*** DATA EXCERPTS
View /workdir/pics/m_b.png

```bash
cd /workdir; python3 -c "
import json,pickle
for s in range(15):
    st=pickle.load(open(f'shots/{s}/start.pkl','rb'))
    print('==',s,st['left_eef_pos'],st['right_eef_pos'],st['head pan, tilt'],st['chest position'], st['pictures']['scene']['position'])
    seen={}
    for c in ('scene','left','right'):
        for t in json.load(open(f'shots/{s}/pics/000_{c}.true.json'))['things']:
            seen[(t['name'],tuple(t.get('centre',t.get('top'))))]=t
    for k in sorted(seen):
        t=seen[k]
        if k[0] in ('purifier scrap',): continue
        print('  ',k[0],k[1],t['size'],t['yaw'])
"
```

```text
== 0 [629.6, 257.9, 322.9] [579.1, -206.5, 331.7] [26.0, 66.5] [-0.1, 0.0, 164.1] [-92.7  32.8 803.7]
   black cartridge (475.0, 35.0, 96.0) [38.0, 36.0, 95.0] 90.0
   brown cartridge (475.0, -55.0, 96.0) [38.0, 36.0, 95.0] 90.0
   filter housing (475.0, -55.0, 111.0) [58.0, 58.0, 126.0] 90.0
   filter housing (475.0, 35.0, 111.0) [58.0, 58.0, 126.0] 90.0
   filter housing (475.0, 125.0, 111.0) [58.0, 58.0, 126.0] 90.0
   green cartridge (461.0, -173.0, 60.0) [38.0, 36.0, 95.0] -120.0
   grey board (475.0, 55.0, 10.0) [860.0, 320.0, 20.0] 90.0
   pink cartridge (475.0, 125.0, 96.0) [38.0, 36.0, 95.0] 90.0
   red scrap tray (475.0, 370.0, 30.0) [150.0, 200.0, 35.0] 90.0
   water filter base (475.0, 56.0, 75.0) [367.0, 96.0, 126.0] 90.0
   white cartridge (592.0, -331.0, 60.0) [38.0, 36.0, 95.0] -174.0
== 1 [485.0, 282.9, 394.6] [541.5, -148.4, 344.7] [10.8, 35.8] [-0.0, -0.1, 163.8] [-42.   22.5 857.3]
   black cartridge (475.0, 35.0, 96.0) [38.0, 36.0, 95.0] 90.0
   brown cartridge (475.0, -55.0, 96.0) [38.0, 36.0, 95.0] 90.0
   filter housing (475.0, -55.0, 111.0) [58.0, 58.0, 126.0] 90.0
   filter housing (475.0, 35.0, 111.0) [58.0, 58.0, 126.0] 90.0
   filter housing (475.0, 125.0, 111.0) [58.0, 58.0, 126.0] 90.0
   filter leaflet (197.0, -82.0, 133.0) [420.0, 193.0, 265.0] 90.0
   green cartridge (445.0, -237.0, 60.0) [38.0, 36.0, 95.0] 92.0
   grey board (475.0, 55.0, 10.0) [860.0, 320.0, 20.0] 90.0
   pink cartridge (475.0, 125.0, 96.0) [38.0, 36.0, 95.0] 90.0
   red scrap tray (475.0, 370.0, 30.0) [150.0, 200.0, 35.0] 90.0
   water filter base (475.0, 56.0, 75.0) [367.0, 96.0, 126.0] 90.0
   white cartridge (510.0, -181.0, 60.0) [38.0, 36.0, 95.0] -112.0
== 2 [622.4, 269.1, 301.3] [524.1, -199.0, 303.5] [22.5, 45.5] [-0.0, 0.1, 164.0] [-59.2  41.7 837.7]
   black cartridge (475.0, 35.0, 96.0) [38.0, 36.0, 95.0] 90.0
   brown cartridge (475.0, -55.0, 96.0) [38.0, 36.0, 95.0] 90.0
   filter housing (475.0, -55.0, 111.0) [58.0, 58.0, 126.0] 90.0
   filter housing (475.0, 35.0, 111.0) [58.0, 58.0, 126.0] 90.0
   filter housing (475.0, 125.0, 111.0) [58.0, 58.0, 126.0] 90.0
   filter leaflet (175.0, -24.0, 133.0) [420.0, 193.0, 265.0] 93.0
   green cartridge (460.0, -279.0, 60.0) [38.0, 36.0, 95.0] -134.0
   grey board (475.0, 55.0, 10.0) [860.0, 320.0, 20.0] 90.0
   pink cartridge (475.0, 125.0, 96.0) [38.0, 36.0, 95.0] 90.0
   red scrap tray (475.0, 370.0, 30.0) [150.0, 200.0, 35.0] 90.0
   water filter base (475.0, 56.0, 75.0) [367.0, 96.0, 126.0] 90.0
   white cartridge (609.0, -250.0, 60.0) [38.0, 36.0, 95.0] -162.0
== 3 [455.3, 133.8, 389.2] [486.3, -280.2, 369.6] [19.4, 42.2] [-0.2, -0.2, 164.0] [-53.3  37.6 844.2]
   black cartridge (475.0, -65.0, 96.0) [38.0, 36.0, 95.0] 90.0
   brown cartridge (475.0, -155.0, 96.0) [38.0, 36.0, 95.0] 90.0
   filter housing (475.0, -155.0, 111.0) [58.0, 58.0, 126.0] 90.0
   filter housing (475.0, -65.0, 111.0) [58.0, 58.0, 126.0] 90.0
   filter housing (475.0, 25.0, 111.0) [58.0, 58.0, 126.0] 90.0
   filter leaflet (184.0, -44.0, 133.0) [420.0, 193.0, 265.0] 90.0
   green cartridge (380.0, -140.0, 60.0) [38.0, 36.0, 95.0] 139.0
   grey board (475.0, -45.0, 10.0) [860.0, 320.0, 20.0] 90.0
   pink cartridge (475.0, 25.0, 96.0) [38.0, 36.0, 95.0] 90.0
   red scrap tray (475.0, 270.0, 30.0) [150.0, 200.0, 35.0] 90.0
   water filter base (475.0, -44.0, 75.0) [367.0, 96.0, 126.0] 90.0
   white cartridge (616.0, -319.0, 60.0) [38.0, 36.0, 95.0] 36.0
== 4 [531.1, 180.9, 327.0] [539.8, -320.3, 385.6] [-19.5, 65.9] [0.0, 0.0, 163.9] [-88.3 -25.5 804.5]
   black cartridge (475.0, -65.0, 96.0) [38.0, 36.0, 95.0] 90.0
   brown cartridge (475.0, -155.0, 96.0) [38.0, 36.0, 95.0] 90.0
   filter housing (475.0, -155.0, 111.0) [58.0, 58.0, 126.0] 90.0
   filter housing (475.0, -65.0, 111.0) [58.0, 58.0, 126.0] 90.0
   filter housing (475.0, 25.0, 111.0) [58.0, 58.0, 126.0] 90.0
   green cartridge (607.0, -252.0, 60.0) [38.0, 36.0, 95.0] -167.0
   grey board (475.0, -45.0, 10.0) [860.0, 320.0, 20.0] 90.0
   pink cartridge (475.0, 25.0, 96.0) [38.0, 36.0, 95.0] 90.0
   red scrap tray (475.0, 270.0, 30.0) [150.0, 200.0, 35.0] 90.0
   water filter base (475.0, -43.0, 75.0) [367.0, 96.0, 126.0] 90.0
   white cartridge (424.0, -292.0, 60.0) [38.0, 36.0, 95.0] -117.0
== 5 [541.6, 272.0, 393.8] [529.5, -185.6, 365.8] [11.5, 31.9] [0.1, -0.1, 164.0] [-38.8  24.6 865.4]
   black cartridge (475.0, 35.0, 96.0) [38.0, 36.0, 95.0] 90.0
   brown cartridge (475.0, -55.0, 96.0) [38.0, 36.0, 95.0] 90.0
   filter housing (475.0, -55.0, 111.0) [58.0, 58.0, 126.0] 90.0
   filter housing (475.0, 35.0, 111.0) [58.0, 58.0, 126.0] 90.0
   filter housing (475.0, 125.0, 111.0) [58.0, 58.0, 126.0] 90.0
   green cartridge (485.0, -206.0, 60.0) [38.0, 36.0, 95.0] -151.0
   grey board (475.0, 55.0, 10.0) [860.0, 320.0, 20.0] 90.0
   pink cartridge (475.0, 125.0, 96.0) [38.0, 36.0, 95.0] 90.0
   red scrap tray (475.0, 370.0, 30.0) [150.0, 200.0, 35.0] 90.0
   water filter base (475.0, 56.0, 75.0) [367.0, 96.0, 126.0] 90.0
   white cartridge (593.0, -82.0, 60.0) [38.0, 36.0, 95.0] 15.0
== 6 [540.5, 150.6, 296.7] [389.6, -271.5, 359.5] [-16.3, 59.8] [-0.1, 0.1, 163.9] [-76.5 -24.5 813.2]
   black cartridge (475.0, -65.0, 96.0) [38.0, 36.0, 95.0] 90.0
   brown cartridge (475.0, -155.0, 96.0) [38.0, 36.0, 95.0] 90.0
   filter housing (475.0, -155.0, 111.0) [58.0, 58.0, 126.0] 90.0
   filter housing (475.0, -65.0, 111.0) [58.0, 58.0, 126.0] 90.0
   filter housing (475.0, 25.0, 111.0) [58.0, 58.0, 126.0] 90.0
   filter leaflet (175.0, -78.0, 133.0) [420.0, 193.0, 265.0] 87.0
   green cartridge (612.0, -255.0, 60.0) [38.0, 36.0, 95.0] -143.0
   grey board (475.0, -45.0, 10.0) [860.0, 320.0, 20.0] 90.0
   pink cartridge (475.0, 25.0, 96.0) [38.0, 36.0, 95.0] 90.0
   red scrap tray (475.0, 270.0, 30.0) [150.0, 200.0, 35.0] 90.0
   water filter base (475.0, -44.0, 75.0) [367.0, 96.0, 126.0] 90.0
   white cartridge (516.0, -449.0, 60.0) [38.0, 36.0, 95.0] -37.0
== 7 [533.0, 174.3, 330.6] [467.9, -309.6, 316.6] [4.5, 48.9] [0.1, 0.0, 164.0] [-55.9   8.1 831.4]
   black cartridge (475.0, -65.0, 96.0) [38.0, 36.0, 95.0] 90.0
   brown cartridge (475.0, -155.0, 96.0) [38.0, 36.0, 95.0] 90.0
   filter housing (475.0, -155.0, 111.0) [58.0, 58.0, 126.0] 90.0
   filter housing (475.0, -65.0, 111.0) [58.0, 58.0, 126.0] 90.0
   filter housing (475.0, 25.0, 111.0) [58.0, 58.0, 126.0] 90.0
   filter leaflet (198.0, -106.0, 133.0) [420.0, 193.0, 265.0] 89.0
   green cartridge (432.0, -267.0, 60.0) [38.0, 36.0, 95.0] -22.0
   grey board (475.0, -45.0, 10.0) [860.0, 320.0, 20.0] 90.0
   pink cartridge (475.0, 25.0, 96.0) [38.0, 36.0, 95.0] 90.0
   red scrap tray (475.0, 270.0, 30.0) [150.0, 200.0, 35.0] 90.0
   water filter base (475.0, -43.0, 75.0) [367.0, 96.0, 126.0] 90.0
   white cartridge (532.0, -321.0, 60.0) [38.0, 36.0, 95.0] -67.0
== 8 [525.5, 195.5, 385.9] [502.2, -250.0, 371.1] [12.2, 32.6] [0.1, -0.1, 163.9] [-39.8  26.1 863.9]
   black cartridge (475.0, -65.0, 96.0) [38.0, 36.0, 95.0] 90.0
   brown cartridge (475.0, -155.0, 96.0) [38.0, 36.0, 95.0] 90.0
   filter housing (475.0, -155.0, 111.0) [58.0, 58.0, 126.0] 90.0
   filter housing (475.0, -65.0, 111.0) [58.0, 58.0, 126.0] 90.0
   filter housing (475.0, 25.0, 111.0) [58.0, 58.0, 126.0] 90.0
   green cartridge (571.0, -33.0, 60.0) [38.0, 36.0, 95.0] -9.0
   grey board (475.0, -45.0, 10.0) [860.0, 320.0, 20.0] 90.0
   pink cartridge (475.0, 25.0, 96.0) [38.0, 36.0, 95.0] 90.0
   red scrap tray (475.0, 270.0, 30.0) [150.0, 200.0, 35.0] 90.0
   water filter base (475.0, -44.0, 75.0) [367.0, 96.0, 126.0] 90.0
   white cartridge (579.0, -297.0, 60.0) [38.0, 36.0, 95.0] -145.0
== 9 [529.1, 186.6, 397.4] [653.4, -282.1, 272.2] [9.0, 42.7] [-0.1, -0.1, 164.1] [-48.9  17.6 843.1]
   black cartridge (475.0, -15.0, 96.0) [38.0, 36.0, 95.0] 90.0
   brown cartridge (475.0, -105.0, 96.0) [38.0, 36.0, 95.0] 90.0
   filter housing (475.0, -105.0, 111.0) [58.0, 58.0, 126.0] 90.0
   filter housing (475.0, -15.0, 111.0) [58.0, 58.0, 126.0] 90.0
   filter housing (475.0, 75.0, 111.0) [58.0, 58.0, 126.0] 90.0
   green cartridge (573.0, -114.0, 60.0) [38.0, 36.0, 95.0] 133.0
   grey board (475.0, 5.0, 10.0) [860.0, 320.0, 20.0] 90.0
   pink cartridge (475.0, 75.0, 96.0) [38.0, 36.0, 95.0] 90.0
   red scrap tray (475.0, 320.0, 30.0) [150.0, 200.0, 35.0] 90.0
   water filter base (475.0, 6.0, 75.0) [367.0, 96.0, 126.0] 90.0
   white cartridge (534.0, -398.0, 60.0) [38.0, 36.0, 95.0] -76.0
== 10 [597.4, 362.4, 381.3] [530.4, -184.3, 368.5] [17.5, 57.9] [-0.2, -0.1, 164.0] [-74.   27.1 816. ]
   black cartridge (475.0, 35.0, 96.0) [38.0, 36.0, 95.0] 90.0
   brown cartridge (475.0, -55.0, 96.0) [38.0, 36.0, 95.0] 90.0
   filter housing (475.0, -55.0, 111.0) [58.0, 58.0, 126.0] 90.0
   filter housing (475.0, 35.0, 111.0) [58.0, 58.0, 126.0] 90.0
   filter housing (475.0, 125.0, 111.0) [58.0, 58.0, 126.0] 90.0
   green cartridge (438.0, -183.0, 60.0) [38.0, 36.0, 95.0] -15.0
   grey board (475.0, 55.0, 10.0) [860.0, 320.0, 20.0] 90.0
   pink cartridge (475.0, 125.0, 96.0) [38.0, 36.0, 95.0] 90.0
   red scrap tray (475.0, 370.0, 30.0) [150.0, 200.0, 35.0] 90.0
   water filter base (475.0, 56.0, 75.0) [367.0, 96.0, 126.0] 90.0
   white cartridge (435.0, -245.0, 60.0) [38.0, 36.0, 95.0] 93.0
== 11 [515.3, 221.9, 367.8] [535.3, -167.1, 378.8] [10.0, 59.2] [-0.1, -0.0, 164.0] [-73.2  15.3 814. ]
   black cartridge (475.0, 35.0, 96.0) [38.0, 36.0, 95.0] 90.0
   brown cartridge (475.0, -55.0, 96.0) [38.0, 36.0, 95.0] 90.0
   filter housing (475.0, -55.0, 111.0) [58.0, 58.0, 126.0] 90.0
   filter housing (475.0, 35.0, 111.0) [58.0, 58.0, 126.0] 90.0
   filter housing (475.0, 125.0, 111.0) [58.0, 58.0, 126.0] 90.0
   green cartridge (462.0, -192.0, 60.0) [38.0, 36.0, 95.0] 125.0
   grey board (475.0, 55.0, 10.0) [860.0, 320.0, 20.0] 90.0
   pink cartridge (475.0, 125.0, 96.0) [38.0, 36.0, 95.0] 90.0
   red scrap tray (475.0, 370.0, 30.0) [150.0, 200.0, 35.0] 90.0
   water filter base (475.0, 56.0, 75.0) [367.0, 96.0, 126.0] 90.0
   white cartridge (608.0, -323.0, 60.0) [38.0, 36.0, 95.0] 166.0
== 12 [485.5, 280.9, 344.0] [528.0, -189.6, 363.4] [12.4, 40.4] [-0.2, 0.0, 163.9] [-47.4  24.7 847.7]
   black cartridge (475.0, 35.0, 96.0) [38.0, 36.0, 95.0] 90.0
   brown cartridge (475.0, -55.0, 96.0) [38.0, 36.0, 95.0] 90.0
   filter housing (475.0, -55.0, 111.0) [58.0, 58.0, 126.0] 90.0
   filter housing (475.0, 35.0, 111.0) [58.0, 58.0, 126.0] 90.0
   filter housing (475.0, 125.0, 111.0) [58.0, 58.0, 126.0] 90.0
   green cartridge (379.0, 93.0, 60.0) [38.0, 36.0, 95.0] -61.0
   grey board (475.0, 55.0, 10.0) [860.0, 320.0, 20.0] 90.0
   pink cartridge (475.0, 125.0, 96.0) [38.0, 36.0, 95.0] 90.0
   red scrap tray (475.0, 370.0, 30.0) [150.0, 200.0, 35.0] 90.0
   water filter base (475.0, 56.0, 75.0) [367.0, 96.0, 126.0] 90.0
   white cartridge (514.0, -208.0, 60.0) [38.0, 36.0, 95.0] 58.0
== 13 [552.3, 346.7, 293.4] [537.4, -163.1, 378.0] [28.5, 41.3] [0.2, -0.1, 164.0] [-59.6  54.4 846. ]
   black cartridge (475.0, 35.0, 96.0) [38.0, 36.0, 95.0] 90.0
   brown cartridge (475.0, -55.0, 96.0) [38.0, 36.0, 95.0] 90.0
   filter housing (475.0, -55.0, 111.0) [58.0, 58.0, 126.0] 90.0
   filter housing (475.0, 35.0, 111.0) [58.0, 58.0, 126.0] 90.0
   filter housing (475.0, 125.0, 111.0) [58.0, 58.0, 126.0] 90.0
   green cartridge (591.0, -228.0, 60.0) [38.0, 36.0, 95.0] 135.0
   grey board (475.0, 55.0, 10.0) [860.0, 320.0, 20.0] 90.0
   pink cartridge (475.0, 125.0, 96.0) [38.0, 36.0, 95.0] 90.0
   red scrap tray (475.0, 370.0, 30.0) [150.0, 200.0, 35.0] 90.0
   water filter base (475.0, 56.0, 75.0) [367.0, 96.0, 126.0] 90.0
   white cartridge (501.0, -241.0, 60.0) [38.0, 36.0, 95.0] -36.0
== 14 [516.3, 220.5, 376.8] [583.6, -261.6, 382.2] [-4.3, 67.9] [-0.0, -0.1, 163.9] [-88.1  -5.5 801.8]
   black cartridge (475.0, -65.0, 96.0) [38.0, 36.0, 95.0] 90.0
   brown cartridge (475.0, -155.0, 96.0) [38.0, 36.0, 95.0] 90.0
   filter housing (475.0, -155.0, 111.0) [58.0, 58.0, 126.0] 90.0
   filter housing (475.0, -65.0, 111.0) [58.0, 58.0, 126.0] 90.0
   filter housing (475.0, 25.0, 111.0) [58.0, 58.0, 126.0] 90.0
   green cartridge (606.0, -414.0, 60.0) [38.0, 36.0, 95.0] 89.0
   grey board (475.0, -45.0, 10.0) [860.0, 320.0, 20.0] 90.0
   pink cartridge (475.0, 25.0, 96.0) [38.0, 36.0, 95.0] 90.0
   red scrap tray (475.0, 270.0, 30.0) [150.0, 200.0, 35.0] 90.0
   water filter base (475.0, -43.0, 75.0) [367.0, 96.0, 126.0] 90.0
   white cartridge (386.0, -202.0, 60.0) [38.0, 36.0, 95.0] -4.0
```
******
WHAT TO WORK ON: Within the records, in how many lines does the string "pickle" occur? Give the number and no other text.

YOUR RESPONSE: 2